Yields Defy Safe-Haven Trends

A notable divergence from typical market behavior has been observed in U.S. Treasury yields. Historically, during geopolitical conflicts, investors tend to flock to the safety of bonds, driving up prices and lowering yields. However, in this instance, bond prices are falling while yields are climbing. This suggests investor concerns that rising energy prices could fuel inflation, potentially leading to prolonged periods of higher interest rates. This dynamic presents a complex challenge for policymakers and investors alike.

Impact on Energy Markets and Inflation

The immediate impact of the conflict has been most visible in energy markets. The threat to the Strait of Hormuz, a critical waterway for global oil transport, has driven up oil prices. Any sustained disruption to oil supplies could have significant inflationary consequences, impacting businesses and consumers worldwide. Goldman Sachs is closely monitoring these developments, as they could influence the Federal Reserve’s monetary policy decisions. The potential for higher energy costs adds another layer of complexity to the economic outlook, particularly as central banks grapple with balancing inflation control and economic growth.

Investor Sentiment and Correction Risk

While Solomon acknowledges the potential for market correction, he doesn’t foresee an immediate bear market. This perspective aligns with analysis from Investing.com Brasil, which suggests that while vulnerabilities exist, a full-scale market collapse is not currently anticipated (Investing.com Brasil). Investor sentiment remains a key factor, and any further escalation of the conflict could quickly shift market dynamics. The current “benign” reaction may be a temporary phenomenon, contingent on the evolving geopolitical landscape.

Goldman Sachs’ Perspective on Market Processing

David Solomon, speaking at events including the World Economic Forum in Davos earlier this year (January 22nd, 2026), has consistently emphasized the importance of understanding the broader economic context when assessing market reactions to geopolitical events. His recent comments suggest that the market is taking a measured approach, but that a more substantial reassessment is likely in the coming weeks. This assessment is based on Goldman Sachs’ internal analysis of market data and its understanding of investor behavior. The firm is advising its clients to remain vigilant and prepared for potential volatility (Business Insider).

The Role of Geopolitical Risk Premium

The current market behavior suggests a relatively low geopolitical risk premium is currently priced in. Which means investors are not fully accounting for the potential negative consequences of the conflict. If the situation deteriorates, this premium could increase rapidly, leading to a more significant market correction. Conversely, if tensions ease, the premium could decline, potentially driving market gains. The uncertainty surrounding the conflict makes it difficult to predict which scenario is more likely.

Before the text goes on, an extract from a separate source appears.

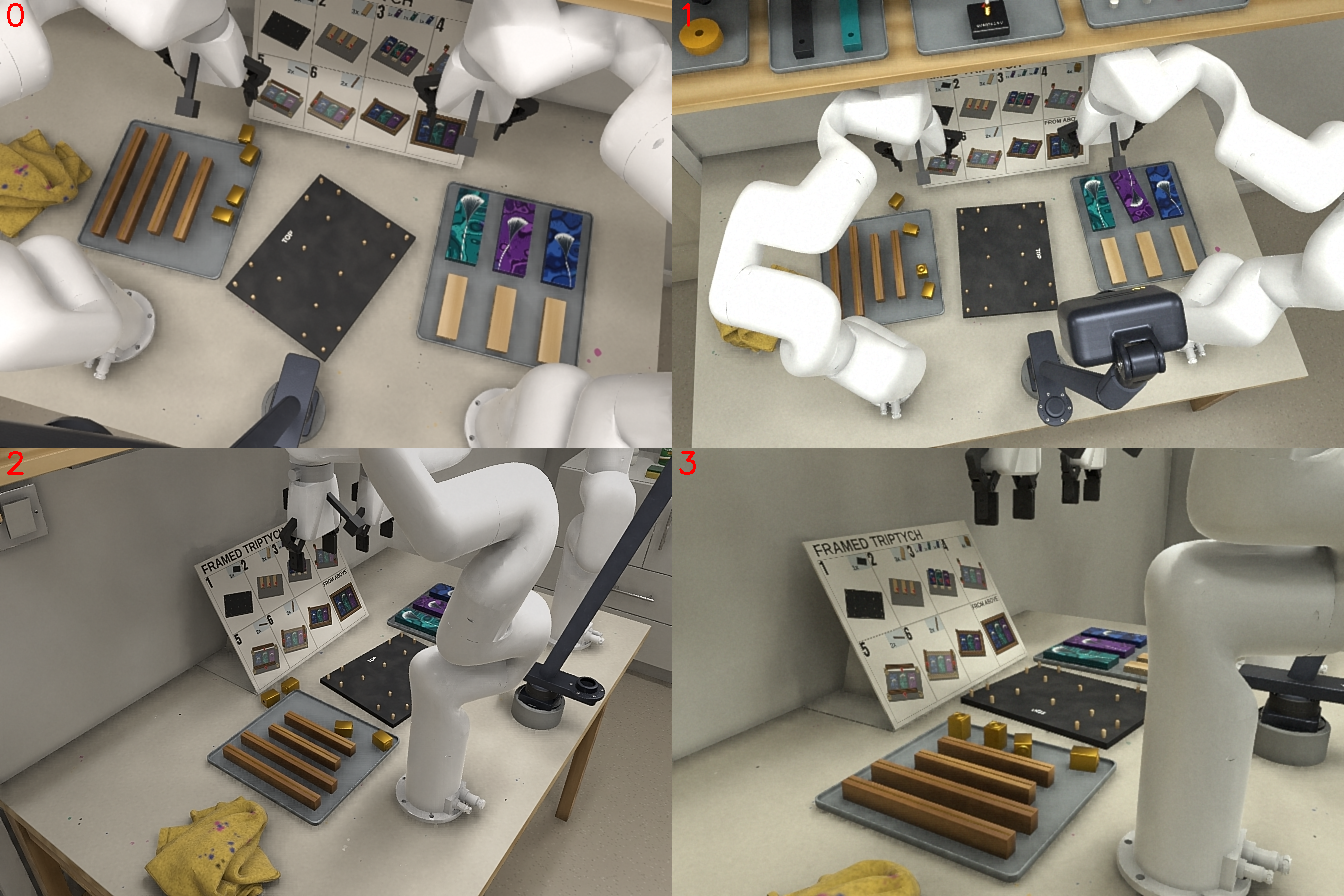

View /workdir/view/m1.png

What to Expect in the Coming Weeks

The next few weeks will be critical for assessing the long-term impact of the Iran conflict on financial markets. Key indicators to watch include oil prices, U.S. Treasury yields, and investor sentiment. Further escalation of the conflict, particularly any direct involvement of the United States or other major powers, could trigger a more substantial market downturn. Conversely, a de-escalation of tensions could lead to a recovery in stock prices and a decline in bond yields. Goldman Sachs will continue to monitor these developments closely and provide guidance to its clients. The firm’s analysts are also examining the potential impact on specific sectors, such as energy, defense, and transportation (Reuters).

The situation remains fluid, and investors should be prepared for continued volatility. A cautious approach, focused on risk management and diversification, is advisable in the current environment. The interplay between geopolitical events, economic data, and central bank policy will ultimately determine the trajectory of financial markets in the weeks and months ahead.